Athena then uses all her powers of persuasion, both logical and supernatural, to convince the Furies to accept the decision, combining promises with threats (Eumenides 824-836):16
You are not dishonored; do not with excessive wrath blight the land of morals, goddesses that you are!
I, for my part, have trust in Zeus, and - why need I speak of it? - I alone among the gods know the keys of the house wherein is sealed the lightning.
But there is no need of it; let me persuade you. . . since you shall be honored and revered and dwell with me!
As first fruits of this great land, you shall have forever sacrifice in thanks for children and the accomplishment of marriage, and you shall approve my words.
She first flatters them as co-goddesses, adding a threat, but note thepraeteritio (‘why need I speak of it?’) to save their egos. She invokes persuasion as a goddess, Peitho, who soothes and charms (885), but the memory of the lightning bolts is certainly not forgotten.

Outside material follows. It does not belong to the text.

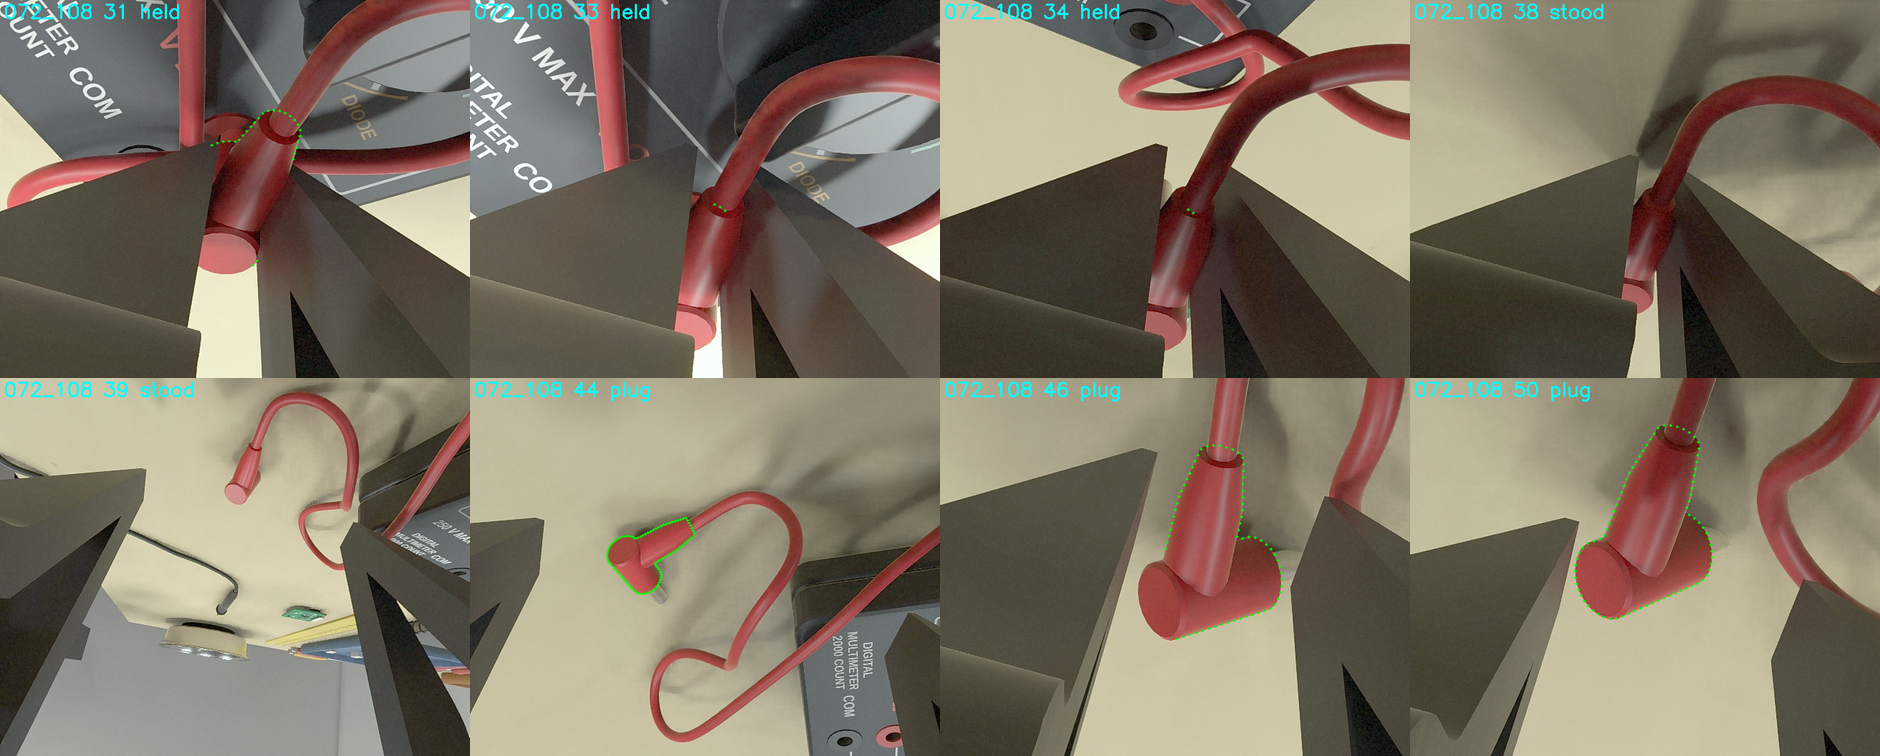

She offers them a new title (Eumenides), but what prevails is a bribe (a shrine, cult, and offerings), and the fact that there is very little the Furies can do when these younger divine bullies (Athena and Apollo) decide on something.17 However, an attempt was made at verbal pacification and order is reestablished at the end. Convincing rhetoric is a useful tool for those in power, even if it is rarely effective unless there is force to back it up, or a suitable bribe. This was as true for the Athenian democracy as it is in modern times.